Speak up with a plan, not just facts.
- “I think this is CHF exacerbation. My plan is diuresis, daily weights, trend BMP, and consider echo if no improvement.”
Ask for feedback weekly.
- And then visibly act on it.
That combination, plus the structural strategies above, is what moves you from generic fluff to the kind of comments that strengthen your MSPE instead of weakening it.
One Practical Snapshot: What You Are Aiming For
Here’s how this plays out in real life when done well.
| Area | Weak Phrase | Strong Phrase |
|---|---|---|
| Work Ethic | Pleasant and cooperative | Exceptionally reliable; consistently goes above basic expectations |
| Clinical Reason | Developing clinical reasoning | Demonstrates strong, organized clinical reasoning with prioritized differentials |
| Ownership | Helps with patient care tasks | Takes ownership of patient care, anticipates next steps independently |
| Growth | Will benefit from more experience | Responds rapidly to feedback and shows clear day-to-day improvement |
| Comparison | Good student | Among the strongest students I have worked with this year |
That is the language you are trying to seed in your attendings’ heads and in your dean’s office.

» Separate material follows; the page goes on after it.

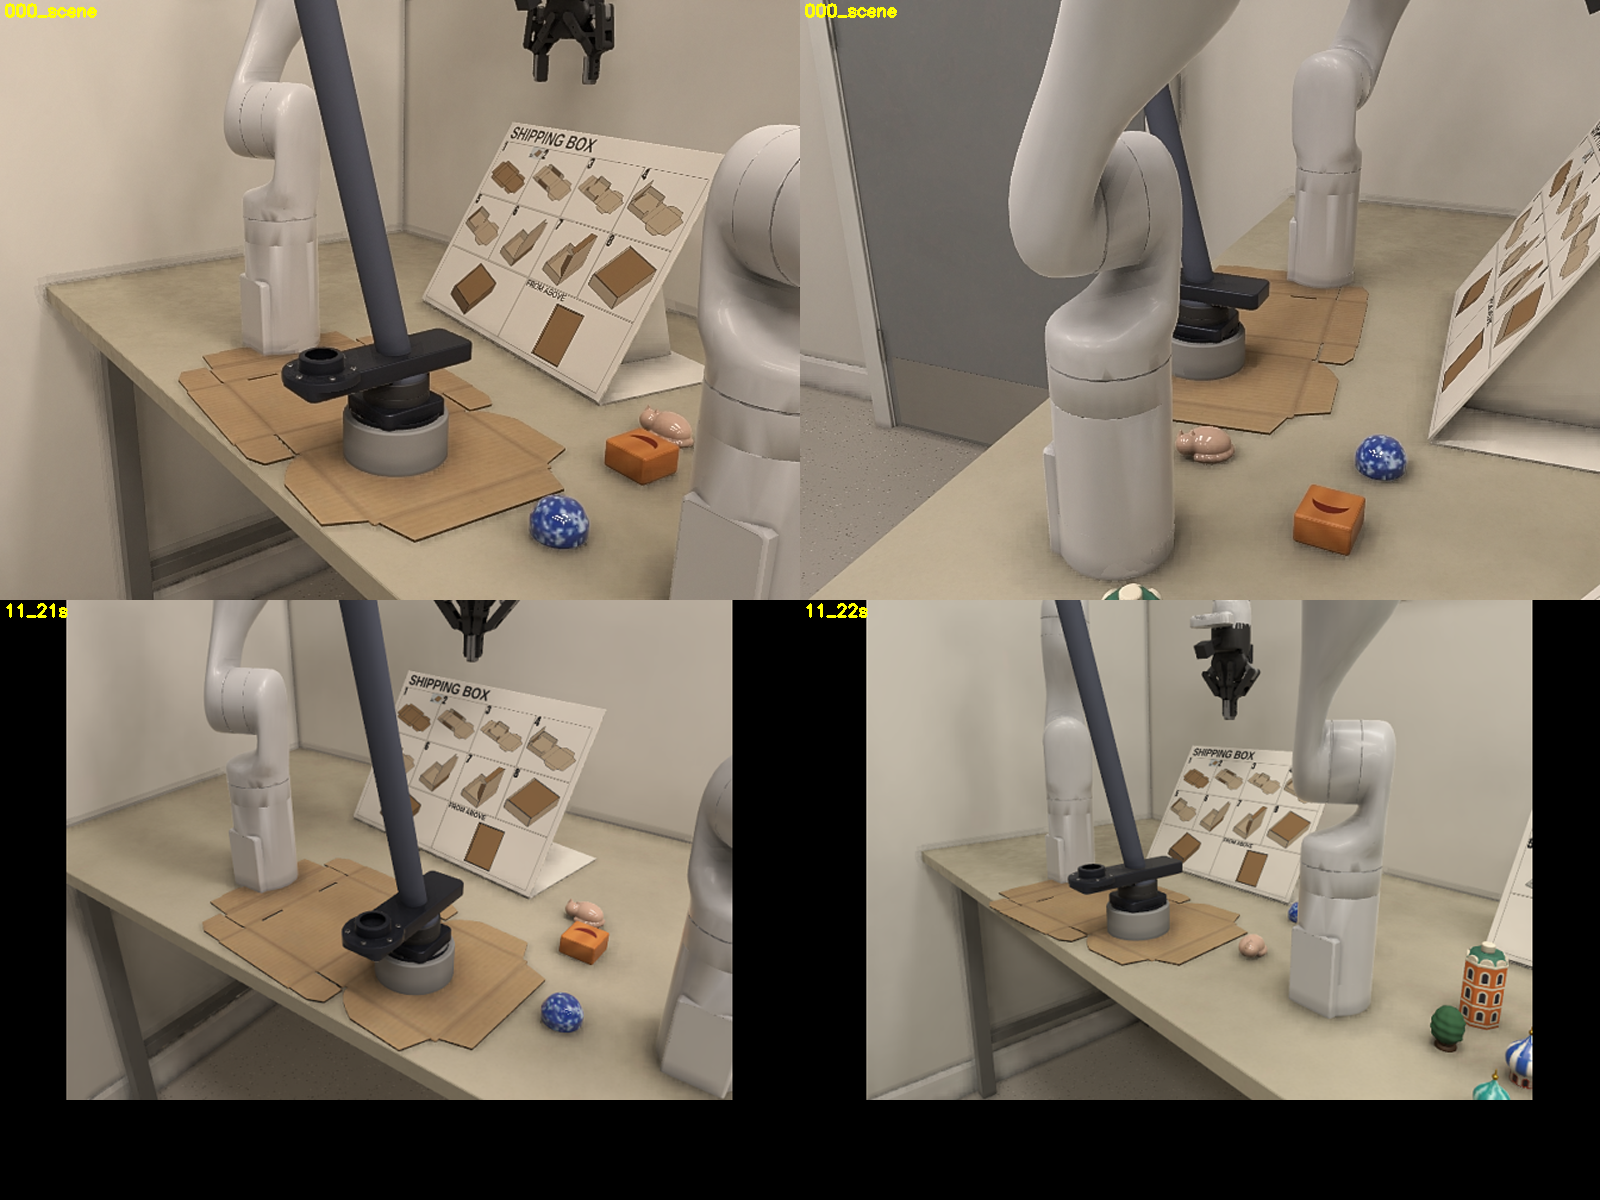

To visualize how this effort stacks up across your year:
| Category | Value |
|---|---|
| Early IM | 40 |
| Surgery | 50 |
| Peds | 55 |
| Psych | 60 |
| OB/GYN | 70 |
| Medicine Sub-I | 90 |
Think of that line as your “narrative arc.” Early rotations may be average. Your job is to make the later ones unambiguously strong.
And to keep the moving pieces straight, a quick rotation-to-MSPE flow:
| Step | Description |
|---|---|
| Step 1 | On-Service Performance |
| Step 2 | Attending Observations |
| Step 3 | Written Clerkship Evaluation |
| Step 4 | Deans Office Review |
| Step 5 | MSPE Narrative Draft |
| Step 6 | Student Review/Meeting |
| Step 7 | Final MSPE Sent to Programs |
You can intervene at A, B, C, and F. Most students only realize F exists. That is too late.
Key Takeaways
Strong MSPE comments do not happen by accident. You have to seed specific, high-yield language in your attendings’ minds through visible behaviors, goal-setting emails, and structured feedback conversations.
You can repair early weak comments by dominating your sub-I and later rotations, then working with the dean’s office to highlight growth and emphasize your strongest evaluations.
The non-negotiables—being early, knowing your patients cold, owning your tasks, and asking for feedback you actually act on—are the foundation. The strategy layered on top of that is what turns “pleasant med student” into “functions at the level of an intern” on your MSPE.